Even so, Sanders is the one who is caricatured as the anti-free-trader, mostly because he is tying Clinton to her husband's lead role in ramming through the North American Free Trade Agreement (NAFTA). Interestingly, a recent column by New York Times economics columnist Eduardo Porter claims that NAFTA actually saved U.S. jobs, thus chastising Sanders for shortsightedness. "See, Bernie? You say NAFTA was bad, but it was good, even on your own terms!" It is a nice twist, but it ultimately fails.
The economic argument that Porter cites, from a prominent trade economist at UCSD, essentially says that the reason NAFTA saved jobs is that it turned North America into a large economic fortress in competition with China. We lowered "our" labor costs by building cars in Mexico, the United States, and Canada, rather than continuing to build them in the U.S. and Canada. Without that move, the argument goes, even the relatively high-paying jobs that remain in the U.S. and Canada would have been lost. So we lost a battle but won the war.
This argument, of course, concedes many of the points that Sanders (and Clinton) are making. Many U.S. jobs were lost, and we did a terrible job of dealing with the fallout of those job losses. More interestingly, however, Porter points out that the reason China would have otherwise been able to crush the Big Three automakers is that "China ultimately bumped Mexico out of many American markets after Beijing entered the World Trade Organization in 2001." But the WTO is simply another of the series of trade treaties that Sanders is contesting. "Yo, Bernie, you were wrong about NAFTA. It was really WTO," is hardly responsive to Sanders's (or Clinton's) point.
And Porter's further assertion that NAFTA is not really to blame, because the devaluation of the peso and bad internal economic policies in Mexico were proximate causes, is a tacit admission that trade policies need to be responsive to a wide range of economic and political developments. He even brings in U.S. domestic policies, noting that "autoworkers in Detroit were ... also competing with American workers in the union-averse South, where many car companies set up shop." But Sanders and Clinton are both in favor of stronger national labor laws that would address that very issue.
The two Democrats disagree on some important aspects of how to manage the U.S.'s role in the global economy, but they are both aware enough to know that we could have done better, and we should stop pretending that there is nothing that can be done in the face of globalization. We cannot turn back the tides, but we can at least figure out a better way to adjust to them.

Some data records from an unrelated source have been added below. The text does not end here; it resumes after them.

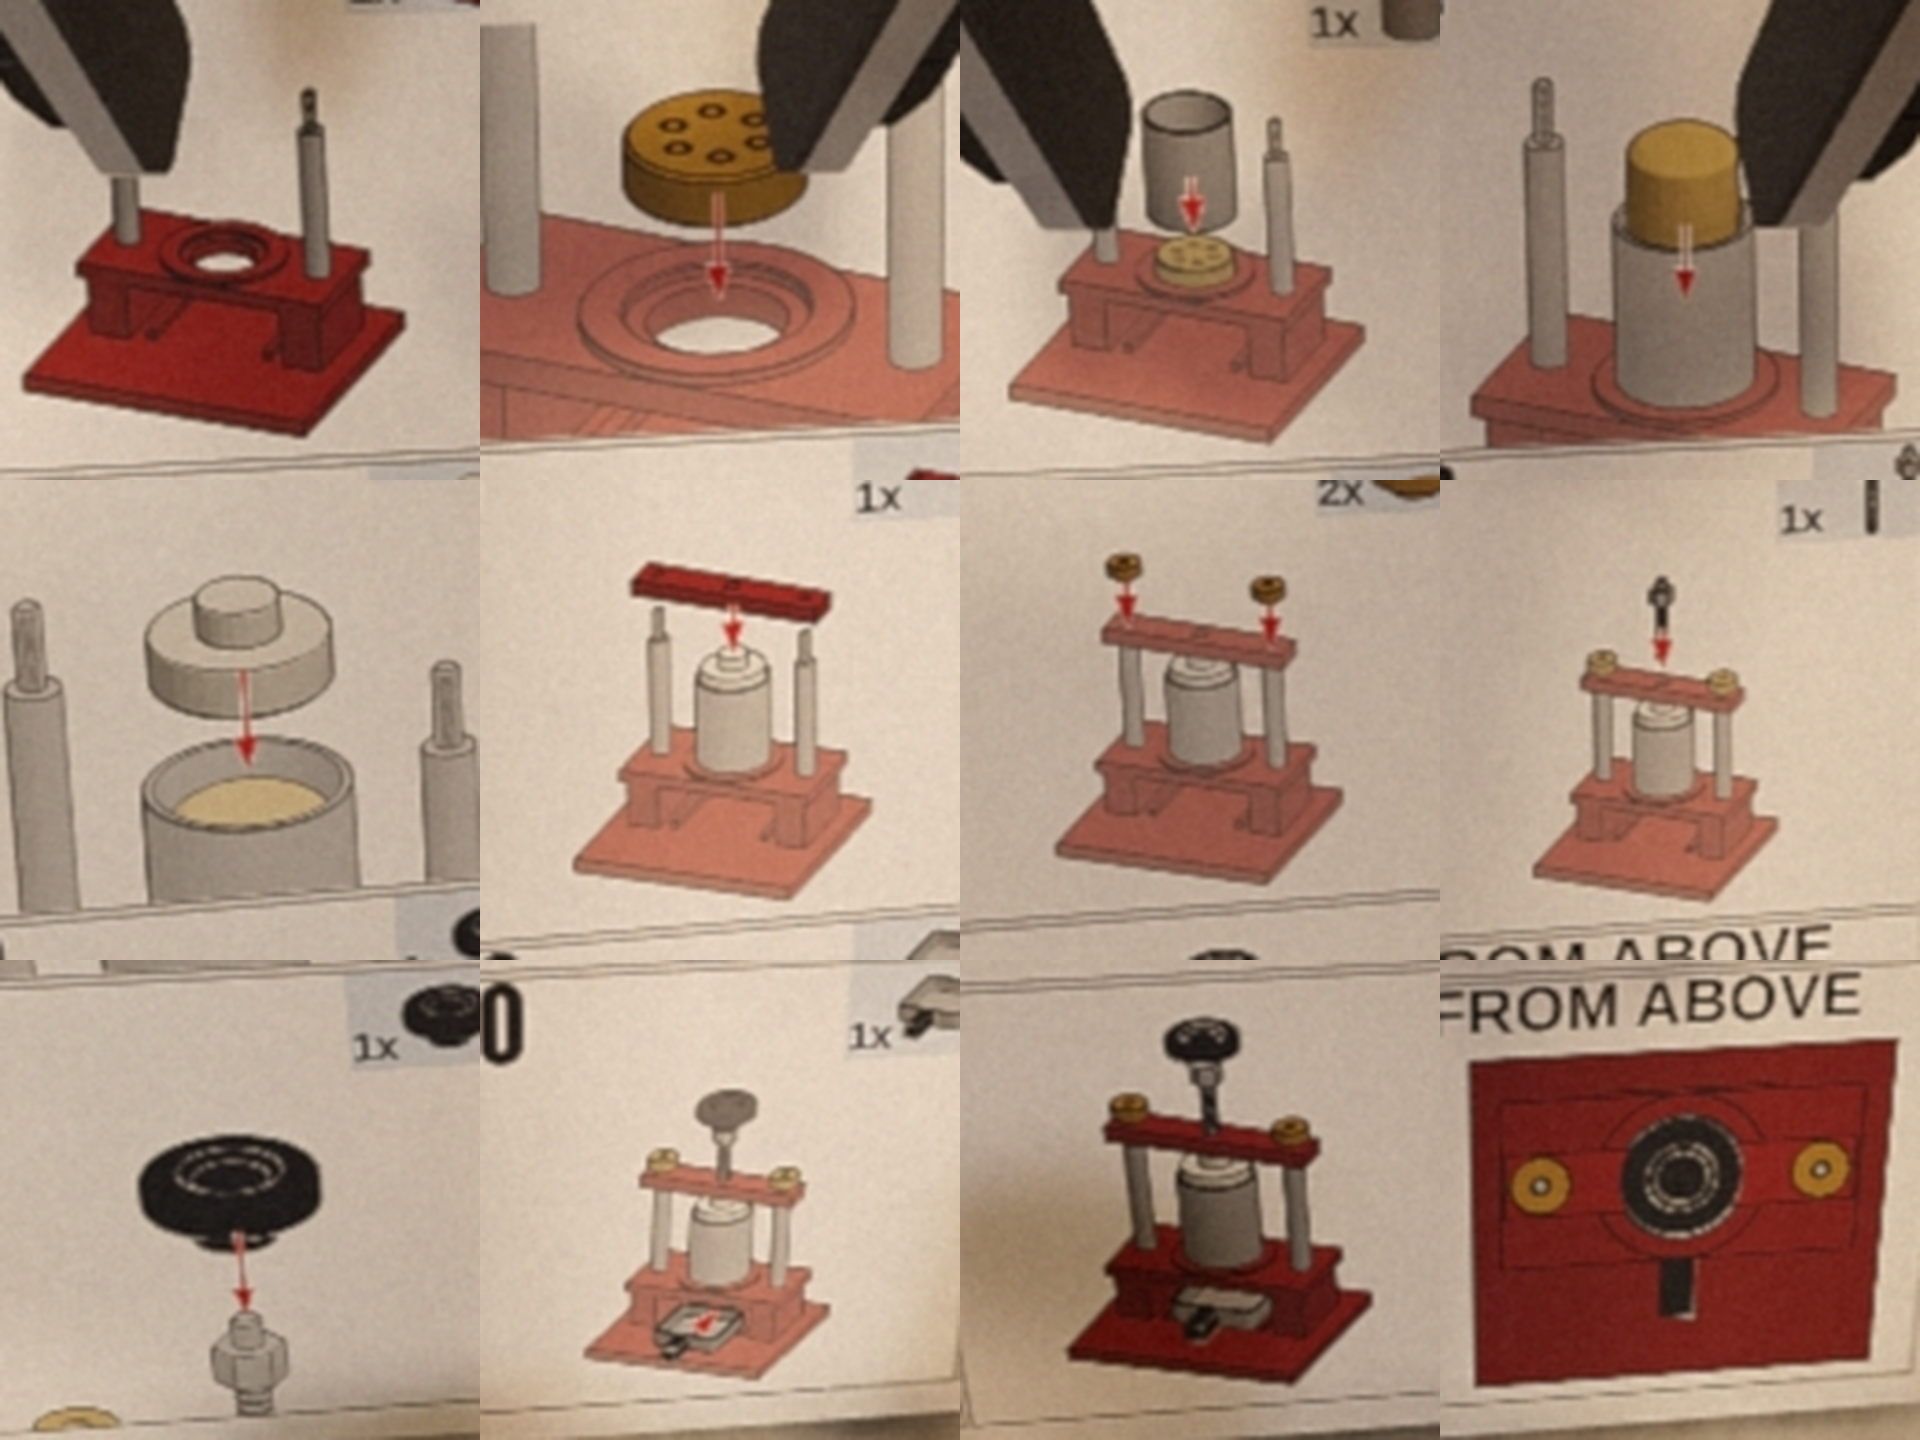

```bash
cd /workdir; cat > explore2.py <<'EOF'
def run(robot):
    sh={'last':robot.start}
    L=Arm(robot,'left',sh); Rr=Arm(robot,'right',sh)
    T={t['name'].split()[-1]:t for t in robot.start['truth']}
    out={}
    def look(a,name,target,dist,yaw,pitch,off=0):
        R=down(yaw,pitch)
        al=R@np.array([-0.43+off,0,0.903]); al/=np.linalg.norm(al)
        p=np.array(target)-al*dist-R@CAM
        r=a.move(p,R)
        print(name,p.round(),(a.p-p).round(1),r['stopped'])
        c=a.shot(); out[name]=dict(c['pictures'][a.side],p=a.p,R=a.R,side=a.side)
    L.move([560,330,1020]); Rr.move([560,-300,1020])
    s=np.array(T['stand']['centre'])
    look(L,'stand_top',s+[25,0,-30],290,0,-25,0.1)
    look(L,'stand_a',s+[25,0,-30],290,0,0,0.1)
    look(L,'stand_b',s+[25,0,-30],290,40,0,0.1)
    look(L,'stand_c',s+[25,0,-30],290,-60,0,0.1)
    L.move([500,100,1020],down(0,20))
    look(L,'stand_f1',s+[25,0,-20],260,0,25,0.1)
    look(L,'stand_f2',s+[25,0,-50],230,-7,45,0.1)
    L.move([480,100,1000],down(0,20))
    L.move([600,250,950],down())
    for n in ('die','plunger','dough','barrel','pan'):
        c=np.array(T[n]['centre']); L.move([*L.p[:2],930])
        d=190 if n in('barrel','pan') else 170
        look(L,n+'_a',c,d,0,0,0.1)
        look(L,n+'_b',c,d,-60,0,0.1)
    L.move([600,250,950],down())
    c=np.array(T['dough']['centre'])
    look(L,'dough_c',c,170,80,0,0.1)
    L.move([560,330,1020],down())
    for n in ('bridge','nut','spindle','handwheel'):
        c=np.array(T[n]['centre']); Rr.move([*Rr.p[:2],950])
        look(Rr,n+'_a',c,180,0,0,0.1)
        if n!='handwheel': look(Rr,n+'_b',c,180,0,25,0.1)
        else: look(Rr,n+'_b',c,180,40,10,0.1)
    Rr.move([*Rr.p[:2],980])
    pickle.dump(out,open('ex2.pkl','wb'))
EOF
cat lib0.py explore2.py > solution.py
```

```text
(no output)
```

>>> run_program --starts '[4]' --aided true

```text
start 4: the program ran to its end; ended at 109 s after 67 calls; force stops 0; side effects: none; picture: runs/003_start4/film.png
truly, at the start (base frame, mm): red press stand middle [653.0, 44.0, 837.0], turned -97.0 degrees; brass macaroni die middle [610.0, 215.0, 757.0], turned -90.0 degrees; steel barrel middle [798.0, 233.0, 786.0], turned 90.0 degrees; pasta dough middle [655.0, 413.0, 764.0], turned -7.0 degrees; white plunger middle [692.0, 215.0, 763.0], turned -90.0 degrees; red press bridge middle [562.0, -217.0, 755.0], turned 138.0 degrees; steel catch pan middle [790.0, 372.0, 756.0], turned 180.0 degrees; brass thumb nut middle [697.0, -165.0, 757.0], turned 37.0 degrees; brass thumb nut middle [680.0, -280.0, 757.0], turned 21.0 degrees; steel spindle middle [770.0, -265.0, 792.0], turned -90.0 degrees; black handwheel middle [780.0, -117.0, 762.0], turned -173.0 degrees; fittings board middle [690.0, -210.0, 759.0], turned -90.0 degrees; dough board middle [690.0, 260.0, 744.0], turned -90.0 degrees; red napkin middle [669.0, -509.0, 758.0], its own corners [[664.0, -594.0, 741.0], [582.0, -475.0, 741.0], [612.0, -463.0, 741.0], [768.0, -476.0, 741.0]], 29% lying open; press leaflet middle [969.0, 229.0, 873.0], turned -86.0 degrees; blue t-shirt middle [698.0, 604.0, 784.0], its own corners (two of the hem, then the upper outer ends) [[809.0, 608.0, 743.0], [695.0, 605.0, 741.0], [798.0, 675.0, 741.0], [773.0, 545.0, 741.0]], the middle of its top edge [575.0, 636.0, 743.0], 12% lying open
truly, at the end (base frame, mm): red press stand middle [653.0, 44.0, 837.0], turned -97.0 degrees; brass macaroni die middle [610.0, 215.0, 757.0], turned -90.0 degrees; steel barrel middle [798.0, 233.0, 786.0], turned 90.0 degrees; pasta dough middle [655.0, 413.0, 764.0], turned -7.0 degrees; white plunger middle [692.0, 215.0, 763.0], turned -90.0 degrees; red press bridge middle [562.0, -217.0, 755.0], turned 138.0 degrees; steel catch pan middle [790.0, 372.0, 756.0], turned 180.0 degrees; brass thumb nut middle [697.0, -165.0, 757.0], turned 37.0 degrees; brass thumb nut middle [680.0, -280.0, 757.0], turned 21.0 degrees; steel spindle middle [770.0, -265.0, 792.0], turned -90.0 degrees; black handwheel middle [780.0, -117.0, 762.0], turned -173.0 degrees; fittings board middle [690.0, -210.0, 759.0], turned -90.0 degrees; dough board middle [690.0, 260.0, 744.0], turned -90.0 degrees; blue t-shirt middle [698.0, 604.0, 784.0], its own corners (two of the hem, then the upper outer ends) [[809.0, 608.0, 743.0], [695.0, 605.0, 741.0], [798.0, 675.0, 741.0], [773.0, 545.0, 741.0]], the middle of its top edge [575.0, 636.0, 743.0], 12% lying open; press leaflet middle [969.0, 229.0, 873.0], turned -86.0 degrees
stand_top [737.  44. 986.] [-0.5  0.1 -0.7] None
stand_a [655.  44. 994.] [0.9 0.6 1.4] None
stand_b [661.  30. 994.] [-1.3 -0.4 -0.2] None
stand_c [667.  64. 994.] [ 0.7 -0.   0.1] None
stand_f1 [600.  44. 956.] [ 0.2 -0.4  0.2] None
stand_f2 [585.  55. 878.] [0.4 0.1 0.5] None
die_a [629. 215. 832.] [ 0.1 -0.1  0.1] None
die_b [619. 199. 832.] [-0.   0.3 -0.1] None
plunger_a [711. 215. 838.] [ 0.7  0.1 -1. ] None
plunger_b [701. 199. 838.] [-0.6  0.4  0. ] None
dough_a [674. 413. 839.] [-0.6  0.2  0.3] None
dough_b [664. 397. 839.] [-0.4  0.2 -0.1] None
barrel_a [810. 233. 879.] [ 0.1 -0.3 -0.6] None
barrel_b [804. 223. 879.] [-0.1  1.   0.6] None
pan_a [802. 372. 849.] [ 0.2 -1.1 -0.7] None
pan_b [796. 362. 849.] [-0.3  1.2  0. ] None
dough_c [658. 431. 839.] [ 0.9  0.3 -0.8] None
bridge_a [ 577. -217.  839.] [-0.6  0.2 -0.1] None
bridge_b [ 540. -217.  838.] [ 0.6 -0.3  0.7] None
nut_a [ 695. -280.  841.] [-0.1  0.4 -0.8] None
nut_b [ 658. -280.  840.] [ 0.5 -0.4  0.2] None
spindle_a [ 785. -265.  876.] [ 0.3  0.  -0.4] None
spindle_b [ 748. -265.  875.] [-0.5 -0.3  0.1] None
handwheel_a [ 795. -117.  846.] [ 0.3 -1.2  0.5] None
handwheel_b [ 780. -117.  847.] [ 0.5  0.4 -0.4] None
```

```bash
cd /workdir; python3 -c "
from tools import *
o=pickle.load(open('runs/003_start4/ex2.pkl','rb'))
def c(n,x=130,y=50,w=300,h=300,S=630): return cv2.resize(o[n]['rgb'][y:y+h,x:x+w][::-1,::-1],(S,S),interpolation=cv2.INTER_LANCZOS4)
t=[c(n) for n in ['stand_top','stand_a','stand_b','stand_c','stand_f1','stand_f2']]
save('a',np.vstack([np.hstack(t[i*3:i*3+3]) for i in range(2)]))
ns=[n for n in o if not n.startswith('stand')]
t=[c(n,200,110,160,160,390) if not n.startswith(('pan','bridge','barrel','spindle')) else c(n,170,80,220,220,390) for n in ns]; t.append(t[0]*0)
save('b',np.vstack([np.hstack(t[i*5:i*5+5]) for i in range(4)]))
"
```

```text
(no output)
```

As I argued in today's Verdict column, even though there is no single right answer in the trade debate, there are definitely wrong answers. As with so many issues, Donald Trump has nothing but wrong answers on trade. The problem, from a political standpoint, is that too many people hear Trump attack NAFTA, and then they hear Sanders attack NAFTA, and then they conclude that they are saying the same thing. They are not.
This false equivalence is further fed by the established media narrative that Sanders is the Democrats' version of Trump. Republicans, in turn, delight in feeding that narrative. Last week, for example, in a cringe-inducing appearance on "The Daily Show with Trevor Noah," Senator Lindsey Graham tried to acknowledge yet deflect criticism of the Republicans' remaining two terrible choices by referring to Clinton as "the most dishonest woman in America" and by agreeing that, although Ted Cruz is "partially crazy," "[t]hat works in Washington. We’ve got Bernie Sanders." Yuk yuk.
The trash talk, however, is not merely coming from failed presidential candidates who are now viewed as reasonable voices in a party that has come completely unhinged, yet who still insist that the Democrats are just as bad. Unfortunately, even people who are not in the political arena are committed to the idea that Trump and Sanders are ultimately engaged in the same irresponsible game.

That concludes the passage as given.